Enfin, il semble que ces agences se livrent entre elles un combat peu confraternel. La mésaventure des Ancizes en constitue encore une fois un bel exemple. Certes, le Dr Stanculescu ne serait sans doute pas resté dans le Puy-de-Dôme, même sans l’aide de la société Revitalis-Conseil qui l’a convaincu de quitter les lieux pour rejoindre Mondoubleau, mais Sophie Leroy, de l’ARIME, ne décolère pas pour autant : « Certaines agences de recrutement sont incapables de trouver un médecin étranger sauf en nous suivant à la trace. J’ai d’autres médecins installés qui ont été démarchés par des concurrents. On va arrêter de communiquer sur les médecins qu’on installe ». Quant à Xavier de Penfentenyo, de Revitalis-Conseil, il justifie curieusement son attitude vis-à-vis du Dr Stanculescu : « J’ai agi de la sorte parce que s’il était rentré en Roumanie, cela aurait donné aux futurs candidats au départ une mauvaise image de
l’accueil qu’ils peuvent espérer trouver en France ». Cela aurait peut-être aussi risqué de compromettre un bien lucratif marché..

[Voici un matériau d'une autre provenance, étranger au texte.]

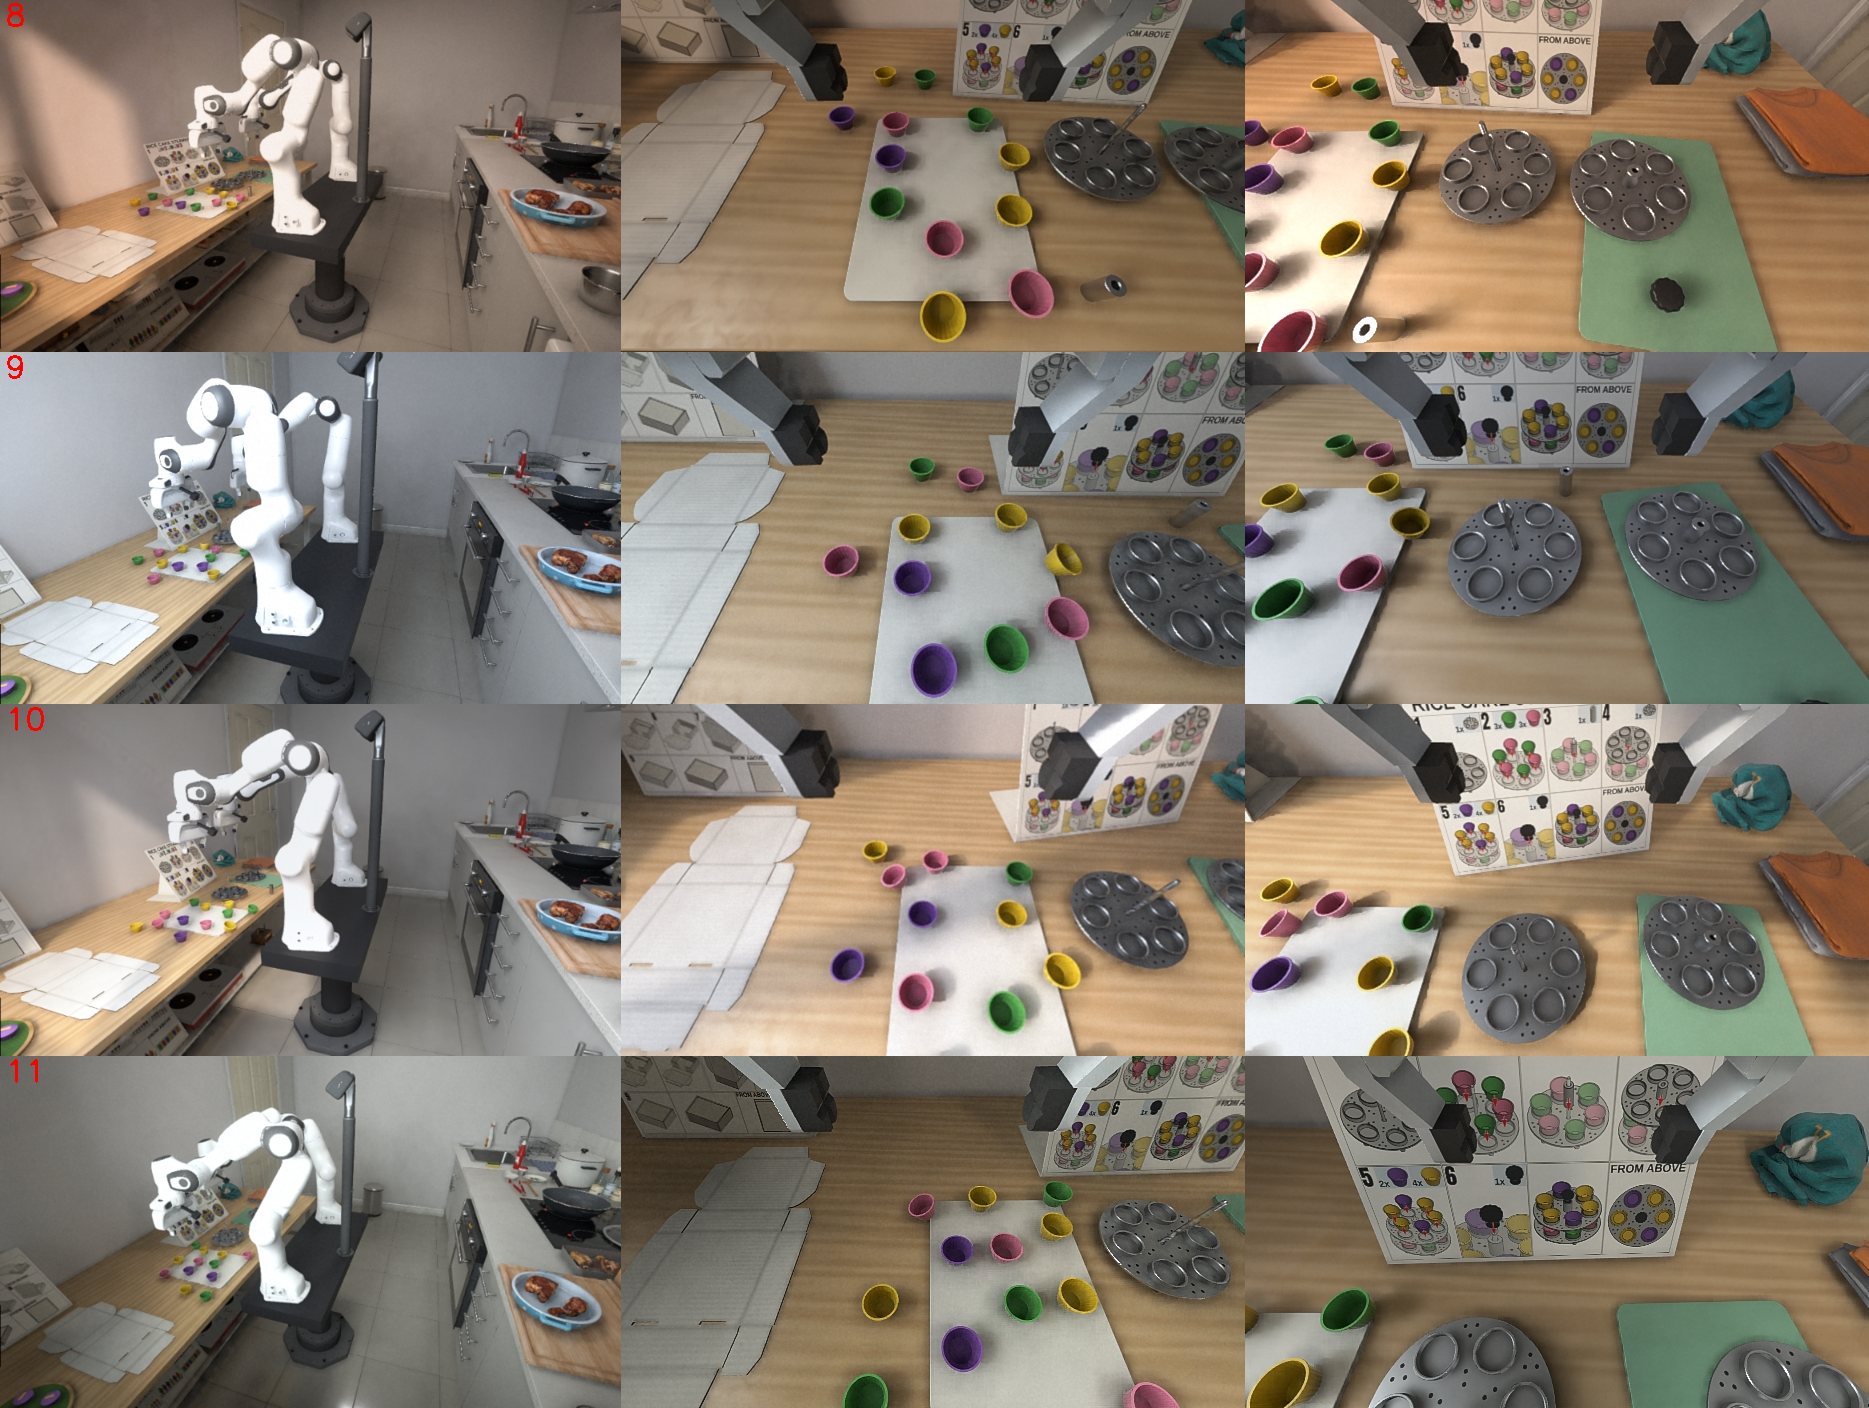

Mais l’OMS se penche sur ce dossier. L’organisation mondiale de la Santé a en effet commencé à soumettre à ses 193 états membres un projet de code de bonne conduite qui comprend des dispositions sur ce commerce médical. Si ce texte, non coercitif mais qui induit un engagement politique fort des états signataires, est voté en juin prochain, la France sera amenée à réglementer cette activité.